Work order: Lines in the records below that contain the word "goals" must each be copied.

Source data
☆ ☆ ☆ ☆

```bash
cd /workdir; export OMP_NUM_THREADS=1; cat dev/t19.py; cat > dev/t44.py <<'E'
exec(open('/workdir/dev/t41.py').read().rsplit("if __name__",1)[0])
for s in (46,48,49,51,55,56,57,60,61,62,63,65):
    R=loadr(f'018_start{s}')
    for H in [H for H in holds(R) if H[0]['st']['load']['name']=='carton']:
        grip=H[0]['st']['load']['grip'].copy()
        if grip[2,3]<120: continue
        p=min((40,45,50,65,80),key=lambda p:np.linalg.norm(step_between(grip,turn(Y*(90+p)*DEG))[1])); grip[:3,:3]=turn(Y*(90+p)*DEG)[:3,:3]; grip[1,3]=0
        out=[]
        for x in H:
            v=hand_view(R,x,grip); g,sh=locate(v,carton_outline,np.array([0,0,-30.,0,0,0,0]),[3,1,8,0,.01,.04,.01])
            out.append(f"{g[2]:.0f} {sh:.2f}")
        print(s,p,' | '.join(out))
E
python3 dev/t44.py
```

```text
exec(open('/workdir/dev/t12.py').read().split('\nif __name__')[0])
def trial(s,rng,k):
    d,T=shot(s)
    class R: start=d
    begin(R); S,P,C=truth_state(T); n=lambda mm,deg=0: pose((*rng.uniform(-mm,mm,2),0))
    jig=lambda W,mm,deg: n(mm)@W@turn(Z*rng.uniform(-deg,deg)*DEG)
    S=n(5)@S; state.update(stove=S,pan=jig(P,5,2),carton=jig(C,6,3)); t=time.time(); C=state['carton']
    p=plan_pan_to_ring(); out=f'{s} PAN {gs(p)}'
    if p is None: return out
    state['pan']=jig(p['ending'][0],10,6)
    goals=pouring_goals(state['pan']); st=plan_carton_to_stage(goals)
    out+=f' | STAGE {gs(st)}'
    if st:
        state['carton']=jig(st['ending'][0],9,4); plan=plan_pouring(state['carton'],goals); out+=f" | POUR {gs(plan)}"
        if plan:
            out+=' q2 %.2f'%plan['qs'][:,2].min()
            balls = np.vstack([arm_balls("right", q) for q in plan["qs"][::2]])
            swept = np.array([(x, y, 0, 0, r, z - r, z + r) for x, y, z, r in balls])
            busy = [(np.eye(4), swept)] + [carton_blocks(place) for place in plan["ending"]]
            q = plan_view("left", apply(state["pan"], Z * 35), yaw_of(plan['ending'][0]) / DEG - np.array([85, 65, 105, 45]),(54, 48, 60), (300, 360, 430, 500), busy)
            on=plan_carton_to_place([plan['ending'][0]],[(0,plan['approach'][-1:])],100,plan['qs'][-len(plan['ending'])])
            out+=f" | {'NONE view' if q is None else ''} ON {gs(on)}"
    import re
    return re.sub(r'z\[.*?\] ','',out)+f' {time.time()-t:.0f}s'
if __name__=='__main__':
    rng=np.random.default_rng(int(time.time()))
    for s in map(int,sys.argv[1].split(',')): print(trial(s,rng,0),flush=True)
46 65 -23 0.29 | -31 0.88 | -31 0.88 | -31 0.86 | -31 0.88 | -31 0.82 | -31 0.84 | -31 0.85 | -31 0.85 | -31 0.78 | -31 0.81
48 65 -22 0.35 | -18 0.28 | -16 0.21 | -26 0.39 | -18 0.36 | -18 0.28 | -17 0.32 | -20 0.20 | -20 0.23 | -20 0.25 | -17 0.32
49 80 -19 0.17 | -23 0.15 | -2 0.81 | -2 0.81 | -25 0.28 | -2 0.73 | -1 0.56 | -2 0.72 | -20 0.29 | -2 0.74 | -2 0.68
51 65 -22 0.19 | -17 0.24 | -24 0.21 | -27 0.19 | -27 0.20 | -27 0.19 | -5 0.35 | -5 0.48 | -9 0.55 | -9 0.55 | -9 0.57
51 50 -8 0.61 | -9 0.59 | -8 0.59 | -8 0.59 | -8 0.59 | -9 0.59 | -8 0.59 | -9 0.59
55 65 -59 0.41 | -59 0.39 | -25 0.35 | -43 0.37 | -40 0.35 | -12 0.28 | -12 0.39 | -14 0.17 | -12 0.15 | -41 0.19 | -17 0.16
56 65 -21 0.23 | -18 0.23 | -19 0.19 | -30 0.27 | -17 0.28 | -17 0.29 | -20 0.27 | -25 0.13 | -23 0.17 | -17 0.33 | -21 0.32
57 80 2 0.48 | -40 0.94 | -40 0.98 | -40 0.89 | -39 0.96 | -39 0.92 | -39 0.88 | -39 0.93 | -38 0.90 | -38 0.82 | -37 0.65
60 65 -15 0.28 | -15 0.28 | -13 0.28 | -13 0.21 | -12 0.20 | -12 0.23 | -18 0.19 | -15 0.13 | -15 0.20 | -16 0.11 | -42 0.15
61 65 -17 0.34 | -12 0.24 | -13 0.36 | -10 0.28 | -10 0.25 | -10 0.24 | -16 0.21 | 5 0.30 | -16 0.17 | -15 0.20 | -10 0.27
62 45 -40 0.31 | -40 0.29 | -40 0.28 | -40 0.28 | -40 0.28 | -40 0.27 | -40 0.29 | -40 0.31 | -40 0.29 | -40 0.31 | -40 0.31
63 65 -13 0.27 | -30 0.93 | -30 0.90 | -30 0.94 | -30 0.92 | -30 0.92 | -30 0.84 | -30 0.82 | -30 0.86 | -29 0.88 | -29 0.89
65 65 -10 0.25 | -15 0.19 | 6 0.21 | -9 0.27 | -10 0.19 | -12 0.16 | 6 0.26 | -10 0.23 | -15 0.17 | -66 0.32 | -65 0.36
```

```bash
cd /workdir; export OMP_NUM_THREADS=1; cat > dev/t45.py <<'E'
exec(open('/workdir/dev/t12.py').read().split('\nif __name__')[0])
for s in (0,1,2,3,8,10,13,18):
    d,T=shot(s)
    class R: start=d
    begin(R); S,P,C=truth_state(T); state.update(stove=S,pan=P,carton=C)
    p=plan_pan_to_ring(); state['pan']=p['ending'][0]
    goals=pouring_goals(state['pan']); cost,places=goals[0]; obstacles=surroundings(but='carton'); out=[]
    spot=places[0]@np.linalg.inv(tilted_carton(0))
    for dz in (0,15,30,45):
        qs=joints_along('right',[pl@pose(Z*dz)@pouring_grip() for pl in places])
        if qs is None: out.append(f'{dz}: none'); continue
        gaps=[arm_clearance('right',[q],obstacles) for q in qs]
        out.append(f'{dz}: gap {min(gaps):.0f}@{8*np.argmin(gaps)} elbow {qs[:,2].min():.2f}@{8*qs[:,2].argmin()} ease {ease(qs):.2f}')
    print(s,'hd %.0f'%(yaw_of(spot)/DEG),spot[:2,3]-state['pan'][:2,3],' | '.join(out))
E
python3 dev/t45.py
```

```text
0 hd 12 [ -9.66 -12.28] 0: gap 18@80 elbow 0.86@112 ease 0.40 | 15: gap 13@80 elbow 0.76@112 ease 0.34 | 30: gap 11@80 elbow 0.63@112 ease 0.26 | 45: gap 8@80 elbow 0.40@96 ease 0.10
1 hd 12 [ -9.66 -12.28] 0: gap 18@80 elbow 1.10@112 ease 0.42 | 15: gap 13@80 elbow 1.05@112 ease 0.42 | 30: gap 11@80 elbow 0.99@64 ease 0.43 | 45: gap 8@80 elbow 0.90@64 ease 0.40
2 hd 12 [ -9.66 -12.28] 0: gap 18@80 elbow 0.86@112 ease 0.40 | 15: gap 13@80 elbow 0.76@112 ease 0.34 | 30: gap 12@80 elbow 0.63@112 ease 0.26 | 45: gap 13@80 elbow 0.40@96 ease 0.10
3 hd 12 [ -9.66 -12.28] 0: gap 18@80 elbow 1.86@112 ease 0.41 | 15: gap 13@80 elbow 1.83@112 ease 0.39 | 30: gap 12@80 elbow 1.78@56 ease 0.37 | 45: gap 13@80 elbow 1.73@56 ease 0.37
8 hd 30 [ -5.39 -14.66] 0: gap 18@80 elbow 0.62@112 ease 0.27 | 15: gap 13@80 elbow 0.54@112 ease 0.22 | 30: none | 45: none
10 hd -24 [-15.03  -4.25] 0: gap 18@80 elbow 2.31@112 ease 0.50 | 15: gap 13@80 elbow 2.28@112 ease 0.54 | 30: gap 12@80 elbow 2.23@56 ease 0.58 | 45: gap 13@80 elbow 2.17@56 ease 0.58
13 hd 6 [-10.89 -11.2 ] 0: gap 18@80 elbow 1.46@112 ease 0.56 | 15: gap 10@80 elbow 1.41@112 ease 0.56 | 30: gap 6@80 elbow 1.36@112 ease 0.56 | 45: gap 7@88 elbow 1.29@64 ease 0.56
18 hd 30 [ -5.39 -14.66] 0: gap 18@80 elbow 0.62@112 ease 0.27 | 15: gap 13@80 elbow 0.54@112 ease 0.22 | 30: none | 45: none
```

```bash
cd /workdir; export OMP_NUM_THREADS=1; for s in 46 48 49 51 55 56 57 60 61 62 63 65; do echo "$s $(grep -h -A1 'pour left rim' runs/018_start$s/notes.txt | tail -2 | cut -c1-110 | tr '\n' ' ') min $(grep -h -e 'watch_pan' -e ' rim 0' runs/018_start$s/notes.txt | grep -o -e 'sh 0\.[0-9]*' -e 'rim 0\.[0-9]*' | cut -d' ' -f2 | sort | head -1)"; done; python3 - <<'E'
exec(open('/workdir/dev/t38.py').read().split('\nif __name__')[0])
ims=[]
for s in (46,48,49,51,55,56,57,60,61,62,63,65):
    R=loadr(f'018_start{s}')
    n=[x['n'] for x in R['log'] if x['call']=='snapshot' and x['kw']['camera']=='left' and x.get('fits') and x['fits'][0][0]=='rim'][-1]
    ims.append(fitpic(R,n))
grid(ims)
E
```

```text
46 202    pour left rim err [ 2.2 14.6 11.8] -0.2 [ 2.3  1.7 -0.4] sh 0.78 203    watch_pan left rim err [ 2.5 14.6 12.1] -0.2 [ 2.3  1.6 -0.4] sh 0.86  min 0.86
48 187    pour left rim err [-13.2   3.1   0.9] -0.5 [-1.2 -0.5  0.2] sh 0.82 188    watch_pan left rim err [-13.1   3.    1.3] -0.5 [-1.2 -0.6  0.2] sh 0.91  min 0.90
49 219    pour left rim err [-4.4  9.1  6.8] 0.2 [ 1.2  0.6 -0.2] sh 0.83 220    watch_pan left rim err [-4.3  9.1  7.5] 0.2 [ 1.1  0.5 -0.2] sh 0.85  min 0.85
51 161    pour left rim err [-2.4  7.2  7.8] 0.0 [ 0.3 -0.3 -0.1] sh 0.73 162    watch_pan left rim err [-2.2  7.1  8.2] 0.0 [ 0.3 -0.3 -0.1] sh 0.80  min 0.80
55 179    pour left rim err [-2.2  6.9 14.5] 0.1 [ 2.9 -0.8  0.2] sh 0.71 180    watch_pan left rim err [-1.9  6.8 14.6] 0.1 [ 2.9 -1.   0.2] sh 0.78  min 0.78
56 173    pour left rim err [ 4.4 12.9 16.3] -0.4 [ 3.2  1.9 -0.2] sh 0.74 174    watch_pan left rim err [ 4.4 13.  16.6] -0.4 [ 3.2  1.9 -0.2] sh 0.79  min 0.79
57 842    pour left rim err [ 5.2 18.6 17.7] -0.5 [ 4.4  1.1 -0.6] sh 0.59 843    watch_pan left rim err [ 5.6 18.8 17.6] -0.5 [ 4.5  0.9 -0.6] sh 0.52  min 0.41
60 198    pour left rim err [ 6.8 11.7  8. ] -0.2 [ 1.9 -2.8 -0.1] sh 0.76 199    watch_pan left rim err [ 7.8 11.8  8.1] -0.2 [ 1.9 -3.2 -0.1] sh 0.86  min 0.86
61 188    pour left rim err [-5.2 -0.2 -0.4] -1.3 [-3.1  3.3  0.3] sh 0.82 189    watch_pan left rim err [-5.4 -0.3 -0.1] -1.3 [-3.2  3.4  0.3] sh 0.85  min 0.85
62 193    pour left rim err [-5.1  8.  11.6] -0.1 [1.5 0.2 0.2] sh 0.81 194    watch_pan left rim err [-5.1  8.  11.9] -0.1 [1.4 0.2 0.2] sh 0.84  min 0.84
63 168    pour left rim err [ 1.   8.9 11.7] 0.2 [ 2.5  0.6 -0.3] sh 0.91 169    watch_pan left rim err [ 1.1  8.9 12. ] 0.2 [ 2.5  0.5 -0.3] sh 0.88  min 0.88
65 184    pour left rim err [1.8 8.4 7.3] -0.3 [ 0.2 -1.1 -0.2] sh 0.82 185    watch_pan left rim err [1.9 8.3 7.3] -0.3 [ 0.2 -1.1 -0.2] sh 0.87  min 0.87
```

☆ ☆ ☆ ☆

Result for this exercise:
    goals=pouring_goals(state['pan']); st=plan_carton_to_stage(goals)
        state['carton']=jig(st['ending'][0],9,4); plan=plan_pouring(state['carton'],goals); out+=f" | POUR {gs(plan)}"
    goals=pouring_goals(state['pan']); cost,places=goals[0]; obstacles=surroundings(but='carton'); out=[]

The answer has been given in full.